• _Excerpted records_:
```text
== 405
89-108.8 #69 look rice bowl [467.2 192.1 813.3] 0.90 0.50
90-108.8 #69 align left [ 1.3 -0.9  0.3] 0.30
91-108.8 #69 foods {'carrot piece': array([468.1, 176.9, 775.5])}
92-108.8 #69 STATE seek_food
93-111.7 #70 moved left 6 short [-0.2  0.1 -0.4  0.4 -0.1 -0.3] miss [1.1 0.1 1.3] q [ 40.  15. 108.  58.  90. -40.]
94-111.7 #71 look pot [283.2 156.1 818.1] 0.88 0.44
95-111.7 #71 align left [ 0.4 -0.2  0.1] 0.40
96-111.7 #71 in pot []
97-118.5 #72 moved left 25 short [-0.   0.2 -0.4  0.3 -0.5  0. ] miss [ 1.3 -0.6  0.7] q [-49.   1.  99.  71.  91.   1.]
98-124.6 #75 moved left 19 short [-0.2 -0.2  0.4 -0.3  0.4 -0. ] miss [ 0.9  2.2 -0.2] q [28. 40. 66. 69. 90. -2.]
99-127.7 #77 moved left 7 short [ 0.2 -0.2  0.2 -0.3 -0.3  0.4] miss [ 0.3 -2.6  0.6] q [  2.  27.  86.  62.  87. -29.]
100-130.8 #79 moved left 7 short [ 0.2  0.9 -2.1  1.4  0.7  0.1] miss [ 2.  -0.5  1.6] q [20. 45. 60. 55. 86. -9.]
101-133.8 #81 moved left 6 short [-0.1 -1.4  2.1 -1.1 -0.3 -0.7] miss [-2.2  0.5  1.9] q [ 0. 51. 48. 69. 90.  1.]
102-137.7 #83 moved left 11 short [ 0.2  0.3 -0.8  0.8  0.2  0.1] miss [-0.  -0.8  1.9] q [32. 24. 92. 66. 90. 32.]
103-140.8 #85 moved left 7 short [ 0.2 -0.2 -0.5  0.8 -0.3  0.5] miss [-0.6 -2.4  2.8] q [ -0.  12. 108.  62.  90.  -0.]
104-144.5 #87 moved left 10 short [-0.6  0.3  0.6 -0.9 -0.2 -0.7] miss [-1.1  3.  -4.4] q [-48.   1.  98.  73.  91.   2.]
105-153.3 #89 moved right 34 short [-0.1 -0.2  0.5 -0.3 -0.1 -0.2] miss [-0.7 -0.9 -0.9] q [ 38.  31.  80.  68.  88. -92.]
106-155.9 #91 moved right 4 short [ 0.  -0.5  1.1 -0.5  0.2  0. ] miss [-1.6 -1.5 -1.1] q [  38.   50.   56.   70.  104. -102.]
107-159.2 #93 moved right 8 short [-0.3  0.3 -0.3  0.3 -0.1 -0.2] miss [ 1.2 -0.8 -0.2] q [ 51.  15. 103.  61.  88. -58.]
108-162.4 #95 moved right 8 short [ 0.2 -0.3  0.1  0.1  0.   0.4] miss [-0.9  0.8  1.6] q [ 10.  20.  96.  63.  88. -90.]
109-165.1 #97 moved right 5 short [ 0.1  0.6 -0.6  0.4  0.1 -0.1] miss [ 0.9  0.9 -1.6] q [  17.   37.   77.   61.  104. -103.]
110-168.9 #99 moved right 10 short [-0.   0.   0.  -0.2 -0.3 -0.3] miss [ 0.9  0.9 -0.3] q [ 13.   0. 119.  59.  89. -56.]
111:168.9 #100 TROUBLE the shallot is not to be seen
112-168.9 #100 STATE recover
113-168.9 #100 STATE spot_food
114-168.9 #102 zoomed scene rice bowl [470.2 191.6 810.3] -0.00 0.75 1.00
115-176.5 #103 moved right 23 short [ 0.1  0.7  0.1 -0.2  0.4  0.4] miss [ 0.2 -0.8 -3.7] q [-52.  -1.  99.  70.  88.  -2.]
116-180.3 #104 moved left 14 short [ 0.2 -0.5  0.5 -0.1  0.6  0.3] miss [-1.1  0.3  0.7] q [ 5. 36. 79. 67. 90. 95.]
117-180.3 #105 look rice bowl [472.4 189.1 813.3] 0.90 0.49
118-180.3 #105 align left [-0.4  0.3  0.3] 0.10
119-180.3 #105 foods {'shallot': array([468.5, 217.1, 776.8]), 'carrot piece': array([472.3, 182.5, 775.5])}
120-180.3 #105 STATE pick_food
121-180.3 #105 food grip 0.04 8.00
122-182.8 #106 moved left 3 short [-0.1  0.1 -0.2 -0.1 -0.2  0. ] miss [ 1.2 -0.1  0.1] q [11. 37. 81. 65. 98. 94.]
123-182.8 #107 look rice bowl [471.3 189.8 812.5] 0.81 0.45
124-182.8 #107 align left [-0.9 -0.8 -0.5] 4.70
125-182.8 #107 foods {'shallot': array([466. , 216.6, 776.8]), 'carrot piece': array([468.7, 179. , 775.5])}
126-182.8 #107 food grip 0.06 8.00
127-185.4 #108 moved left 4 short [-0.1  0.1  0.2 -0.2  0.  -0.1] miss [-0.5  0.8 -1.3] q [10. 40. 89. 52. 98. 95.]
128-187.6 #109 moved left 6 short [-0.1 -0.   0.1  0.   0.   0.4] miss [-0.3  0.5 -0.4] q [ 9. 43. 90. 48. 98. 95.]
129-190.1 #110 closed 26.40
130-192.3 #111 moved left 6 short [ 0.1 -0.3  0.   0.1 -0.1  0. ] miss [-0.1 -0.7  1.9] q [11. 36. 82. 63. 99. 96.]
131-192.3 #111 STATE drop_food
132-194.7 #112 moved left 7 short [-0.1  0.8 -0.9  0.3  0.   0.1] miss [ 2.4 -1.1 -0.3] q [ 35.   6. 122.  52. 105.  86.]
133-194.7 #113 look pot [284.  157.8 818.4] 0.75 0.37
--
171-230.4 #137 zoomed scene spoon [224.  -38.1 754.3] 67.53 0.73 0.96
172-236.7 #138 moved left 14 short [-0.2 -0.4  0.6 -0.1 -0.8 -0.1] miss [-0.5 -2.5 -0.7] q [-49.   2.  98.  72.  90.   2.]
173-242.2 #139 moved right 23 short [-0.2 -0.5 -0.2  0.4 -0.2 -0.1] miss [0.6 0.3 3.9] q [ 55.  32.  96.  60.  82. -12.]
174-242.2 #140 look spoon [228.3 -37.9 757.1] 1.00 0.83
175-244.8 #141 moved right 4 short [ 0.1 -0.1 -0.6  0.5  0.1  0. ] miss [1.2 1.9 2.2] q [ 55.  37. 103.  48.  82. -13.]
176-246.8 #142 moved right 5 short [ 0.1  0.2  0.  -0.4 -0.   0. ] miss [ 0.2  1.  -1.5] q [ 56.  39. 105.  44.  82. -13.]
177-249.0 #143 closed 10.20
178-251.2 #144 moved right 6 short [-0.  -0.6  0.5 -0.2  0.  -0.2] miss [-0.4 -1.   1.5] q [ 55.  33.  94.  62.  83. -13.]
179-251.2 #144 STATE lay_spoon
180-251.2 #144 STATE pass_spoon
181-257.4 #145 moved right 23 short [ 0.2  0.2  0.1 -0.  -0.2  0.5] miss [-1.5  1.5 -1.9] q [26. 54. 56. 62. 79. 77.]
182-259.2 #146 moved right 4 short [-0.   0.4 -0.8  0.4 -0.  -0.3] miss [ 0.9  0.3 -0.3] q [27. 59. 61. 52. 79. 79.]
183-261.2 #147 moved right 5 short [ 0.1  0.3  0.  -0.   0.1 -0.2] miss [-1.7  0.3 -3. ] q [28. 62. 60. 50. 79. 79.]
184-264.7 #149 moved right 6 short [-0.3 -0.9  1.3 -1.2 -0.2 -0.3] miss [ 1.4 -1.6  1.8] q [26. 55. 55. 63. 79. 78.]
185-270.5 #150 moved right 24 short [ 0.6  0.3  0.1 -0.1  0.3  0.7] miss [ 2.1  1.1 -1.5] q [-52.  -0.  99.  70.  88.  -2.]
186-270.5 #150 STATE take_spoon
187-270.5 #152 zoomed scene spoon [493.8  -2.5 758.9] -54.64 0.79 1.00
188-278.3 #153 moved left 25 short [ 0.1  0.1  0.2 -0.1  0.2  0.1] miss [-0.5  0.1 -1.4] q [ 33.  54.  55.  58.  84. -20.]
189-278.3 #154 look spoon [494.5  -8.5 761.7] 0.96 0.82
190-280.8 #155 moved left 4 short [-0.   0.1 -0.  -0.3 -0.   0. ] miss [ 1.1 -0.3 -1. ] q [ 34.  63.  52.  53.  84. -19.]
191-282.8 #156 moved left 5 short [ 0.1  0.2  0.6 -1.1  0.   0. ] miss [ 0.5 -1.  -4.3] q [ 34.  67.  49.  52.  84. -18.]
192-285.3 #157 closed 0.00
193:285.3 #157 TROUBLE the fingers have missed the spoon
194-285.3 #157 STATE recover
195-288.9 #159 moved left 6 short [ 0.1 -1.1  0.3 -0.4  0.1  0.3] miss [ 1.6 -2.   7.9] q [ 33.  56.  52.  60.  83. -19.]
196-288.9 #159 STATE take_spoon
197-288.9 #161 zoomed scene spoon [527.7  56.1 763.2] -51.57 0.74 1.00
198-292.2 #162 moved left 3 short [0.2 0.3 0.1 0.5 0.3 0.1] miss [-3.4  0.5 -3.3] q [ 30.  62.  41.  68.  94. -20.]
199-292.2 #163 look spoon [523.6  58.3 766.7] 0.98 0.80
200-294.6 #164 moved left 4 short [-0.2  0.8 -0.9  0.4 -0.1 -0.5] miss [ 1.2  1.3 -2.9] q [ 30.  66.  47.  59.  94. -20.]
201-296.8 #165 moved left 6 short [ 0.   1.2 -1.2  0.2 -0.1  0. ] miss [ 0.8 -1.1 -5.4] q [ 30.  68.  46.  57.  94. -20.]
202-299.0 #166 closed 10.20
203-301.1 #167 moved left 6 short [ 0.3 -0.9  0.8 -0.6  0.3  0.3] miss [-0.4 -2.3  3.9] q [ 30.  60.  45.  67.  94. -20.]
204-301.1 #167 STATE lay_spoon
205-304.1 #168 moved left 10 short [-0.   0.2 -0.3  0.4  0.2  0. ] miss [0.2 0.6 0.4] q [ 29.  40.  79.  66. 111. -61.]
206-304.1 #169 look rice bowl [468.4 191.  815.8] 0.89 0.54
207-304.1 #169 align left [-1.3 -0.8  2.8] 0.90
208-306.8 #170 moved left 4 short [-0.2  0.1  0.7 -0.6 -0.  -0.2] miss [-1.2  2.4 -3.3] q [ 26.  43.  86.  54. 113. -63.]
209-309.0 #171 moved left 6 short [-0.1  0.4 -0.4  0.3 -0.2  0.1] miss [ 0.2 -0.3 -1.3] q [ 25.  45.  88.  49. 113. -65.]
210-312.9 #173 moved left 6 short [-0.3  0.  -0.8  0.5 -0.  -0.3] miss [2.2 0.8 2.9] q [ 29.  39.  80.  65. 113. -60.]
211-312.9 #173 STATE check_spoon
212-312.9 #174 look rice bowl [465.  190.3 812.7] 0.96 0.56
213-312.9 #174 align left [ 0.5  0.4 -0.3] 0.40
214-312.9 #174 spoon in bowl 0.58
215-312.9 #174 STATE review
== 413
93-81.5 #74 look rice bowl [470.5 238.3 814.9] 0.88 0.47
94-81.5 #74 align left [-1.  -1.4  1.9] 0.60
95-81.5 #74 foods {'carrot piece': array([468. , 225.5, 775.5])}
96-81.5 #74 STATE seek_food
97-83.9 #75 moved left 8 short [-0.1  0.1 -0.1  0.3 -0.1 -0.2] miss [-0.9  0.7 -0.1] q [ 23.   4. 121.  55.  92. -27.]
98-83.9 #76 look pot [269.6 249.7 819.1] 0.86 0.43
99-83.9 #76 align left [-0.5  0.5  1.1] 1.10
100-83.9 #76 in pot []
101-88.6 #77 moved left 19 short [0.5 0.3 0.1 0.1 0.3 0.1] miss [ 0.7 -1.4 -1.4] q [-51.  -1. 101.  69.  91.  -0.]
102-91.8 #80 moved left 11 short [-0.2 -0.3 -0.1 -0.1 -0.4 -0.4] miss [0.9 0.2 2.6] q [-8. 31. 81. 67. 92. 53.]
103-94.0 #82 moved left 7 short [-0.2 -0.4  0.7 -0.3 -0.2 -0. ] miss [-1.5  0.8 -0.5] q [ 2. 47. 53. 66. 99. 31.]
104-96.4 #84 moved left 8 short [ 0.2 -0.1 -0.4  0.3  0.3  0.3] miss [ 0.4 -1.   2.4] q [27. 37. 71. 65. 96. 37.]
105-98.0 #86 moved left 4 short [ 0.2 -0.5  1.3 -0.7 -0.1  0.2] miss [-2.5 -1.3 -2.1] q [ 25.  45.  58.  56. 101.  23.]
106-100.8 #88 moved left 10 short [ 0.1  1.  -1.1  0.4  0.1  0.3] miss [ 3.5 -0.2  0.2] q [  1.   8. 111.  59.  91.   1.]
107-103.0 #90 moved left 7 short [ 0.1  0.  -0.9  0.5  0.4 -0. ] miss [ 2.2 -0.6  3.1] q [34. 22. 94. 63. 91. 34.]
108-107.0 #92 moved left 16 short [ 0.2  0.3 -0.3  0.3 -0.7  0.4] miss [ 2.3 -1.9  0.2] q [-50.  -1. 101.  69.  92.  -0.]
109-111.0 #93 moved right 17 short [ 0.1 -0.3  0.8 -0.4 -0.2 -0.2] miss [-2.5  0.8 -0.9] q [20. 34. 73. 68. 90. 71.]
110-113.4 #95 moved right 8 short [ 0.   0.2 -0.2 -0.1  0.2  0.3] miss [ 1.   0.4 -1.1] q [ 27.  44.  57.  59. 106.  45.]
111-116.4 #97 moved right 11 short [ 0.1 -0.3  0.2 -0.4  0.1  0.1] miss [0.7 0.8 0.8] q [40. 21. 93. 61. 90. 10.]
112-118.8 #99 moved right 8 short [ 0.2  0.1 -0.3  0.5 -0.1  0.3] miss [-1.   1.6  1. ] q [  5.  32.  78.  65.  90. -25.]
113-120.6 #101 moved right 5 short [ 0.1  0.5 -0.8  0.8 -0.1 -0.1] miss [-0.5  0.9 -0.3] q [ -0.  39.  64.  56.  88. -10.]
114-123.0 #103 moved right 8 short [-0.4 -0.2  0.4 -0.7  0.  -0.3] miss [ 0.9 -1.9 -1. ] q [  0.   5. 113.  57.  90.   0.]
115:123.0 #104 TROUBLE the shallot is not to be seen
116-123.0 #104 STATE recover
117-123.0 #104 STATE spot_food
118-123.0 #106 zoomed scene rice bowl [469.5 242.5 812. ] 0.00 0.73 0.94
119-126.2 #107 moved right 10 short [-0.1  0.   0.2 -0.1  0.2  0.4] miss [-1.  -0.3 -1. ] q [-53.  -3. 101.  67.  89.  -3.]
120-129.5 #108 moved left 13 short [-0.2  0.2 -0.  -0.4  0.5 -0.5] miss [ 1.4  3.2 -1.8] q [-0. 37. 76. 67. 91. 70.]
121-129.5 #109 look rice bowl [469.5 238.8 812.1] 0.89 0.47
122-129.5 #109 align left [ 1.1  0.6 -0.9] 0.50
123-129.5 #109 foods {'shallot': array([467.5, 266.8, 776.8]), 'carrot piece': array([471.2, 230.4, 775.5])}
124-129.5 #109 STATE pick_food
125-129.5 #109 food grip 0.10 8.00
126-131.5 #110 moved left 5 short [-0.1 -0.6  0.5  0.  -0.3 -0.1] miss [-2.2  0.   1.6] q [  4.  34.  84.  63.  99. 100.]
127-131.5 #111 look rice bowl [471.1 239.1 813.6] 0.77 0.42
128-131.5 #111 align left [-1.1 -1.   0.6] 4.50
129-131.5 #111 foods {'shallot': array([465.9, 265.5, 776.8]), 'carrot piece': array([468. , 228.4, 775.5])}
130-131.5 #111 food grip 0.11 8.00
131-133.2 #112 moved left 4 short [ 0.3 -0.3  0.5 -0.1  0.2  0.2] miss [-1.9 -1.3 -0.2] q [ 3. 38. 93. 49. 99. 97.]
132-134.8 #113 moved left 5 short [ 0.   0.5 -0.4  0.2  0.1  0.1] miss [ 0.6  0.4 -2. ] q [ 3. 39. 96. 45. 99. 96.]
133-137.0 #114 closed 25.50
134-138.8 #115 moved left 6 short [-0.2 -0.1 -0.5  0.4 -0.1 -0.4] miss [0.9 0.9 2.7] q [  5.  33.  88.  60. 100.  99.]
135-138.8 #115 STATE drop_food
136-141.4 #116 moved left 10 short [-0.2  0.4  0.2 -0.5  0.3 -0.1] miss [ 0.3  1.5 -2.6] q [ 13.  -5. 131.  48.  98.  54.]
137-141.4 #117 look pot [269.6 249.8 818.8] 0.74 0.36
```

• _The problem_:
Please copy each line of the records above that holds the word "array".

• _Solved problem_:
91-108.8 #69 foods {'carrot piece': array([468.1, 176.9, 775.5])}
119-180.3 #105 foods {'shallot': array([468.5, 217.1, 776.8]), 'carrot piece': array([472.3, 182.5, 775.5])}
125-182.8 #107 foods {'shallot': array([466. , 216.6, 776.8]), 'carrot piece': array([468.7, 179. , 775.5])}
95-81.5 #74 foods {'carrot piece': array([468. , 225.5, 775.5])}
123-129.5 #109 foods {'shallot': array([467.5, 266.8, 776.8]), 'carrot piece': array([471.2, 230.4, 775.5])}
129-131.5 #111 foods {'shallot': array([465.9, 265.5, 776.8]), 'carrot piece': array([468. , 228.4, 775.5])}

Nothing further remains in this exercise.